I'm not being redirected to Cognito for authentication

Please check the Guacamole logs for any errors. Run guawsctl logs -f guac to dump the logs to your terminal session. Shortly after restarting the service (guawsctl restart guac) you should see the following line:

guac_1   | 14:46:40.448 [localhost-startStop-1] INFO  o.a.g.extension.ExtensionModule - Extension "Cognito Authentication Extension" loaded.
guac_1 | 14:46:41.715 [localhost-startStop-1] INFO o.a.g.extension.ExtensionModule - Extension "MySQL Authentication" loaded.
guac_1 | 14:46:41.720 [localhost-startStop-1] INFO o.a.g.extension.ExtensionModule - Extension "Adhoc Guacamole Connections" loaded.

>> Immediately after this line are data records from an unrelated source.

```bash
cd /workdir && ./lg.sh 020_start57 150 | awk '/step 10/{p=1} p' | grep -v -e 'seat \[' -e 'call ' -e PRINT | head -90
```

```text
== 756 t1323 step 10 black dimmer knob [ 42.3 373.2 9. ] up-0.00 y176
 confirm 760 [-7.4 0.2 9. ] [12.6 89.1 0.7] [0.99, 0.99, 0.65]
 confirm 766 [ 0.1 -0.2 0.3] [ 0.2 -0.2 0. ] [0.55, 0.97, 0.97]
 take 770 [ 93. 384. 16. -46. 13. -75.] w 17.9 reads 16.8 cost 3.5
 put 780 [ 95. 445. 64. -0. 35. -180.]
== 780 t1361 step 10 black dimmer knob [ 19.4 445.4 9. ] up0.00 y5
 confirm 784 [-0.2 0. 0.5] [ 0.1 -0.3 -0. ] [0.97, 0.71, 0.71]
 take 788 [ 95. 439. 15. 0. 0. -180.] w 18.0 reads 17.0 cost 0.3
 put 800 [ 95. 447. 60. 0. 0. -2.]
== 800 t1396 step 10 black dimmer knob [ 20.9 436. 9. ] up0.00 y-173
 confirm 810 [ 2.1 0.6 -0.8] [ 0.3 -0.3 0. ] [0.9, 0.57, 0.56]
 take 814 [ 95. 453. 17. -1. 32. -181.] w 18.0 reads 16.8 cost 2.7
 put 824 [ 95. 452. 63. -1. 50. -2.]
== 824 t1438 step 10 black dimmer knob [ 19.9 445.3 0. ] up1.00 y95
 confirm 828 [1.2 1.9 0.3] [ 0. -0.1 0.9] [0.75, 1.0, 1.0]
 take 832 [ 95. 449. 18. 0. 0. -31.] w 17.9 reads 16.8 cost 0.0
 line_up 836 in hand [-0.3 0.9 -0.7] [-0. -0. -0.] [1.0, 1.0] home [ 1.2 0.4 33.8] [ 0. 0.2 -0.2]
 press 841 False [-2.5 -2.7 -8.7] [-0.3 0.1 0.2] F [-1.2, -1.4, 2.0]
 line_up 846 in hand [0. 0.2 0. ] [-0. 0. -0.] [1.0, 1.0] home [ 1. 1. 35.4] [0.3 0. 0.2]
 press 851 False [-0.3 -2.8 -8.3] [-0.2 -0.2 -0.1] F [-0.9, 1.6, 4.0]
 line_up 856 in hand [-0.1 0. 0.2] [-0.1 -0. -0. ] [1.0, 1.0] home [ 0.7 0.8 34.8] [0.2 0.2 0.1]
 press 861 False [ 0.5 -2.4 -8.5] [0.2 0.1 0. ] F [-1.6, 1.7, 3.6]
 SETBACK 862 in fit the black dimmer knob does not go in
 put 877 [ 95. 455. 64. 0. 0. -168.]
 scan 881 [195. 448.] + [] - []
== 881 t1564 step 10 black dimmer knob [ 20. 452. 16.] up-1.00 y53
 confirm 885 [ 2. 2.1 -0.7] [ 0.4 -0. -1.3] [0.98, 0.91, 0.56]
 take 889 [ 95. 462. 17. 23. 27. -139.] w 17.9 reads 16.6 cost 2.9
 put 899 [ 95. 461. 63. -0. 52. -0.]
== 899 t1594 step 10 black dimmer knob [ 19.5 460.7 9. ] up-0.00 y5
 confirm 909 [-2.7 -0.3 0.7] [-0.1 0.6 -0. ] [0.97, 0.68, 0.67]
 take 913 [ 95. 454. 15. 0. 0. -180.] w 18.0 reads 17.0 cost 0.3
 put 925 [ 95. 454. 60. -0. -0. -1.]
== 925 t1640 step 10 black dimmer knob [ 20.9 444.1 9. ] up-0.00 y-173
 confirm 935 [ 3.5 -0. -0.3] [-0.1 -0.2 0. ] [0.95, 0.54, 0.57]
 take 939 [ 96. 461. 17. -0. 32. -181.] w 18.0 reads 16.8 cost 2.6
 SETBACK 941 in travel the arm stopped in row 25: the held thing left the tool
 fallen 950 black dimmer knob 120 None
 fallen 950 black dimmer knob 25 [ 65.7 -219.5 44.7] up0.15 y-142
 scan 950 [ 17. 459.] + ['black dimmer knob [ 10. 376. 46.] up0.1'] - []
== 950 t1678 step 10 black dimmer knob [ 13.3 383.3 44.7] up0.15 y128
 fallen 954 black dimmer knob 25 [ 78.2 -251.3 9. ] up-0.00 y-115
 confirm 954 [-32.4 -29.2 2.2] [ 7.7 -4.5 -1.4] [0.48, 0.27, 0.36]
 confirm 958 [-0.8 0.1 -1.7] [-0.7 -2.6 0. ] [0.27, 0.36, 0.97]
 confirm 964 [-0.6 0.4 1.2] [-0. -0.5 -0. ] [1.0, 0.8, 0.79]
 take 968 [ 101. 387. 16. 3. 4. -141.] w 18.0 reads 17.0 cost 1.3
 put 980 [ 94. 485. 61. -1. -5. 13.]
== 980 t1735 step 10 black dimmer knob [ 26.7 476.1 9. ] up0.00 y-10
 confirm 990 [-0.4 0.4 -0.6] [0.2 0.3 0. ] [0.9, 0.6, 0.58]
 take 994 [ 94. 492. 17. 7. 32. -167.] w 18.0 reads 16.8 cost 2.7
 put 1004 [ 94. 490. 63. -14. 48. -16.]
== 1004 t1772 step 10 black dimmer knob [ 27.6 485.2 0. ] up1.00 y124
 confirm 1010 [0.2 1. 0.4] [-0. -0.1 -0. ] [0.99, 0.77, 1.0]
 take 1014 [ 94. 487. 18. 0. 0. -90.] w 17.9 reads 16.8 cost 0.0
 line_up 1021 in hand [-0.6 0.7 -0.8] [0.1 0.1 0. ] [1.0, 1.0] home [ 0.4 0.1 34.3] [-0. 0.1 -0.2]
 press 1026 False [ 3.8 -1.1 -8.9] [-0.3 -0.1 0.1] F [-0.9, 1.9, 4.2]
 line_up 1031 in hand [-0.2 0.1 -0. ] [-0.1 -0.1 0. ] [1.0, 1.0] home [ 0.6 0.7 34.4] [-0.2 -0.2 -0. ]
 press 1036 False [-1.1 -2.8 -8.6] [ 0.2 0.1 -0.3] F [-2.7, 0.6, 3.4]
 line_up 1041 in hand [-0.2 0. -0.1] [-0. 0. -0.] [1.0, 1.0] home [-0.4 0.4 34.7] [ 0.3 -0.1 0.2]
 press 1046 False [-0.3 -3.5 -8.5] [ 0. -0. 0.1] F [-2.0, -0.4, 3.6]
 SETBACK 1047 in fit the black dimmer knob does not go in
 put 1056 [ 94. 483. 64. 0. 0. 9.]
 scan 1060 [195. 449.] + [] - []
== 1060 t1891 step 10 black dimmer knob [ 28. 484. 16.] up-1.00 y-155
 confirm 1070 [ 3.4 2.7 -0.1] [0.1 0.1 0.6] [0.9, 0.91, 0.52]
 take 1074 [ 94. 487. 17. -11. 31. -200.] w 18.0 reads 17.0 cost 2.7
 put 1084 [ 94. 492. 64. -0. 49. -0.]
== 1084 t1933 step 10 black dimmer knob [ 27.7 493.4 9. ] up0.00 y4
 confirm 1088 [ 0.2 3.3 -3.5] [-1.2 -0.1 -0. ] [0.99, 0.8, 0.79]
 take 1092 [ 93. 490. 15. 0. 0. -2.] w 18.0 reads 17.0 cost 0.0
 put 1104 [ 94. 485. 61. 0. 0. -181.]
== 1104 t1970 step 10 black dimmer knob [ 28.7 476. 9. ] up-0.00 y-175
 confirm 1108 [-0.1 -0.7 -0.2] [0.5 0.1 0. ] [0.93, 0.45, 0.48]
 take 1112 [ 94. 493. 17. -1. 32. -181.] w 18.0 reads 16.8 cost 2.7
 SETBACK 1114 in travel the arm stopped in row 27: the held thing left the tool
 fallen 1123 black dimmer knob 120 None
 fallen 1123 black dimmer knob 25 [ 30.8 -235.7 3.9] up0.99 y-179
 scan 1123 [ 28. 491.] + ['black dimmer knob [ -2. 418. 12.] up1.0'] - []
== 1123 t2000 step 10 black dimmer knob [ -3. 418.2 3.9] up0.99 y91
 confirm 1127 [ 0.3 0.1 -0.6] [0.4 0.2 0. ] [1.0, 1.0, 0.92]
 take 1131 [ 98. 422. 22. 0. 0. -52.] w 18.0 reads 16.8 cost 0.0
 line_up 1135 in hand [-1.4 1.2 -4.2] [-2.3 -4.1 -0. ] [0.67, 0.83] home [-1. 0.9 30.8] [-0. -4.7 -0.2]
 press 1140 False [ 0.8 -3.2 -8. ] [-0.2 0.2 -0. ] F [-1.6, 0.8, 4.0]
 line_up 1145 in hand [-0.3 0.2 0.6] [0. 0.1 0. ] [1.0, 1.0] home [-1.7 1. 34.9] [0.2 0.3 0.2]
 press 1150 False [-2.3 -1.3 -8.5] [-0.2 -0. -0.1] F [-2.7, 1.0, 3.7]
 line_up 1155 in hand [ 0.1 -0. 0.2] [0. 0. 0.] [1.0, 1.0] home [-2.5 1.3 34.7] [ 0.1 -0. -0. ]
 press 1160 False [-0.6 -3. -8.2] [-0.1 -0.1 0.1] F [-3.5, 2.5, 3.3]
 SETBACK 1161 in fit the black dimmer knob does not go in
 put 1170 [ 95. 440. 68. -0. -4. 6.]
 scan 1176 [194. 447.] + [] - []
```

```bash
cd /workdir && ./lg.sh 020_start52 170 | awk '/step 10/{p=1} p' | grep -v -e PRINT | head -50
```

Make sure that the "Cognito Authentication Extension" is loaded before the "MySQL Authentication" extension. If the order is different, make sure that the extension JAR file in /home/ec2-user/guaws/guacamole/etc/extensions/ is called guacamole-auth-0-cognito-1.2.0.jar Mind the -auth-0- part which ensures that the extension is loaded before any other auth extension).

If you don't see the "Cognito Authentication Extension" at all, make sure the link in /home/ec2-user/guaws/guacamole/etc/extensions/ resolves properly to the actual JAR file in /home/ec2-user/guaws/guacamole/etc/available-extensions/.